Welcome to Song of the Day, where we hip you to all the new local releases you should be caring about. By highlighting one new North Texas-sprung tune every week day, our hope is that you’ll find something new to love about the rich and abundant DFW music scene five days a week.

Bobby Sessions – “Material Lies.”
RIYL: When freedom is free.
What else you should know: What a career year Bobby Sessions is having. After signing with Def Jam to kick off 2018, he released his debut project for the label a couple months back, the powerfully moving first chapter of his RVLTN series, and easily a frontrunner for local album of the year.

He followed those moves up by recording the title track from Def Jam’s The Hate U Give soundtrack and, just days ago, releasing his second Def Jam EP.

Yowza.

While the entirety of RVLTN – Chapter 2: The Art of Resistance EP is available to stream, we’re going to focus on single “Material Lies,” for the purposes of this post, and its video, which Complex premiered.

Whereas Chapter 1 deals almost exclusively with race relations in this country – upon its release we said that Bobby used it to “[take]on racism, police brutality and a number of other issues affecting the black community with unapologetic candor — Chapter 2 broadens this scope somewhat. While still using his platform as a bully pulpit to show us better ways to go about living, he broadens the scope a bit this time around.

To wit, the “Material Lies” video is all about rocking designer brands and living the type of baller life you’re supposed to after signing major label record deals. But really, it’s all a façade. As revealed at the end of the clip when Bobby concedes the mansion and luxury cars in the video were just rentals, his stunting has been done ironically to prove a point.
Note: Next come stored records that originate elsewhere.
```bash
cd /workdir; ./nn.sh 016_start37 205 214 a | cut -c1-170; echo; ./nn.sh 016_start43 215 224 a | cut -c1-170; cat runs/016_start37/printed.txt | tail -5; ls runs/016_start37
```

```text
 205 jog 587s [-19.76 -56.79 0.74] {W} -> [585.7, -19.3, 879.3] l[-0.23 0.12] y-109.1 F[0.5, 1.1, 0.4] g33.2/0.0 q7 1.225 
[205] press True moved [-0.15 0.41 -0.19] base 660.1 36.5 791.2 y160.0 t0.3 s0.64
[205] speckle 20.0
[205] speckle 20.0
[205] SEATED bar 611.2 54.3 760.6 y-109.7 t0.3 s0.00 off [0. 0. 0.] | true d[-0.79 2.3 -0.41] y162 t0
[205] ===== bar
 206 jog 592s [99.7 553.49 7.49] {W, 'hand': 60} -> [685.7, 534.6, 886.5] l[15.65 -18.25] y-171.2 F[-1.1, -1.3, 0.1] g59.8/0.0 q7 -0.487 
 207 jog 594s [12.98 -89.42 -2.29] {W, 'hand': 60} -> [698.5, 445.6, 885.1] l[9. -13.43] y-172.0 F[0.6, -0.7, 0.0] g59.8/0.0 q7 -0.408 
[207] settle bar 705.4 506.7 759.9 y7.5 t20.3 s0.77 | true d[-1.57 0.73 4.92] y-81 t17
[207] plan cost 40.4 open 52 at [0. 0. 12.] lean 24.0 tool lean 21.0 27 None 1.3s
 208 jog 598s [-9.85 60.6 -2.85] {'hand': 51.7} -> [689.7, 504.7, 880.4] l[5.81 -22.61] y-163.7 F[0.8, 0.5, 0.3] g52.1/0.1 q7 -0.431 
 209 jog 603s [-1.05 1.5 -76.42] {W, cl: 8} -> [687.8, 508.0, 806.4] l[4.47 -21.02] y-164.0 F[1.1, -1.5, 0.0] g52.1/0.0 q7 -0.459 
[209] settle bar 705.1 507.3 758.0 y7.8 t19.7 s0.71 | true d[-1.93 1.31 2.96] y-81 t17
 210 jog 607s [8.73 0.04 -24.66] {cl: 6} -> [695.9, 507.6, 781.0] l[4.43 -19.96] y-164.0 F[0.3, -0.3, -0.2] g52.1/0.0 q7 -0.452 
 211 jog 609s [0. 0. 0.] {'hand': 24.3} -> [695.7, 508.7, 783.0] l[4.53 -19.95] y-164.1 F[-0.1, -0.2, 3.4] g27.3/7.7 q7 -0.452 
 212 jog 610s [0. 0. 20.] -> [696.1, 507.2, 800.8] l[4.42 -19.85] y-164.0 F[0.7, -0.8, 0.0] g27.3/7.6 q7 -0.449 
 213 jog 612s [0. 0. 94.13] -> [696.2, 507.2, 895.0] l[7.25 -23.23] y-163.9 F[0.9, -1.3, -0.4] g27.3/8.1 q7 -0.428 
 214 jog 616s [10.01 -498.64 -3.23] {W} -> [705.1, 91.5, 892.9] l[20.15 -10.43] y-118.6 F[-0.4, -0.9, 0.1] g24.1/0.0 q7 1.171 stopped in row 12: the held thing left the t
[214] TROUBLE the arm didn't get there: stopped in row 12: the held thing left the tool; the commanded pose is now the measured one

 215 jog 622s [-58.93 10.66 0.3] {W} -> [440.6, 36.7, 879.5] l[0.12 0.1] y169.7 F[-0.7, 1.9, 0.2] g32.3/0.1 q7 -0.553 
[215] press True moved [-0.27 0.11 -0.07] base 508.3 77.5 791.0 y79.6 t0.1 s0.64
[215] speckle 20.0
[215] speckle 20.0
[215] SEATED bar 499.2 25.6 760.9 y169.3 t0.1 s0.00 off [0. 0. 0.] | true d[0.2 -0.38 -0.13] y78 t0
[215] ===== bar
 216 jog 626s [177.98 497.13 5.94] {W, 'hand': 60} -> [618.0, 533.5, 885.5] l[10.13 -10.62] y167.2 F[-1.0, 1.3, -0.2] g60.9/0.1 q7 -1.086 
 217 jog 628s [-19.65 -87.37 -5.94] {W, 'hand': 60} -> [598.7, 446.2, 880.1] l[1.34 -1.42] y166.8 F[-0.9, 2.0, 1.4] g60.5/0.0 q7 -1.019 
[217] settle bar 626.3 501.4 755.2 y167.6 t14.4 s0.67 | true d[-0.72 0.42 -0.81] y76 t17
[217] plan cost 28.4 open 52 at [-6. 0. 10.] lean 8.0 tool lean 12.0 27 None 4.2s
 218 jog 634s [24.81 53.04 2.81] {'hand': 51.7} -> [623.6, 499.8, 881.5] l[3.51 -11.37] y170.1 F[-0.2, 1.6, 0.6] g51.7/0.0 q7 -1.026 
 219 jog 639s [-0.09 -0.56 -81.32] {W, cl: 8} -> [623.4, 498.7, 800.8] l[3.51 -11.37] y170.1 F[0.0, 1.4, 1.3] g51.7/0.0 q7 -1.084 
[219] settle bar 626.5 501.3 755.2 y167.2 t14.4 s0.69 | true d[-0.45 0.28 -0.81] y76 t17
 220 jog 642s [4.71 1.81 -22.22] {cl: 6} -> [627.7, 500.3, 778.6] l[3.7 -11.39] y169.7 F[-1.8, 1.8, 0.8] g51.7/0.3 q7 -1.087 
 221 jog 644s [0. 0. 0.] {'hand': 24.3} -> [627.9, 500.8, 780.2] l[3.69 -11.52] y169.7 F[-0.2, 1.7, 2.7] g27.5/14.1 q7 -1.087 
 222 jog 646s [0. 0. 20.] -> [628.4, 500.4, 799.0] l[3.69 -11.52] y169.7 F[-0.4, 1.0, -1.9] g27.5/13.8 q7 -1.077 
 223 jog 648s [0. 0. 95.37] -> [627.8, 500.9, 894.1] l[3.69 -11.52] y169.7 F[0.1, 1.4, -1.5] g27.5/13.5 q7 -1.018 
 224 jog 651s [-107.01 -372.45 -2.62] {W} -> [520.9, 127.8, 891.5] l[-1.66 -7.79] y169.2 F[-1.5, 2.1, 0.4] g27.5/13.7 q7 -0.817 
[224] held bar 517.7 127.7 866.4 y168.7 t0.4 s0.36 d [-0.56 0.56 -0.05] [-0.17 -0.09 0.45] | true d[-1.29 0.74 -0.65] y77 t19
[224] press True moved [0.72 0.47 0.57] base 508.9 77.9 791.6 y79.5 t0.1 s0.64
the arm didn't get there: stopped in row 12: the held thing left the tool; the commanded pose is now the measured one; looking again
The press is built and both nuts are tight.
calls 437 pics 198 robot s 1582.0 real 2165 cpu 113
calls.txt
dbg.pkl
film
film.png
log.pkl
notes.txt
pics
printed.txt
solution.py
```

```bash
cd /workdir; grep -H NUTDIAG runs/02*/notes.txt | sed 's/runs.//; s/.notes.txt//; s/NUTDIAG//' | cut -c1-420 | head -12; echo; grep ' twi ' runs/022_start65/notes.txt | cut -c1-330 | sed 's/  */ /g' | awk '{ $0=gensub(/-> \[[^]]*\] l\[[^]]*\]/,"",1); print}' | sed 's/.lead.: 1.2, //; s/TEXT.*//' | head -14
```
He speaks to that with Complex.

“Watching everyone’s highlight reel on social media can make you depressed,” he told the site. “It can even drive someone to fabricate their own life to keep up with the next person… even though people only show what they want you to see…. There’s nothing wrong with having nice things. However, a lot of us are spending money we don’t have on things we don’t need.”

Bobby doesn’t need to pretend he’s flying around on his private jet. He keeps it real, riding Uber home from his video shoots. Likewise, he continues representing the Triple D, exclusively using Dallas-based directors – here, German Torres gets the call – though he can likely use that Def Jam budget to land anyone in the world.

He’s a man of the people, a total legend.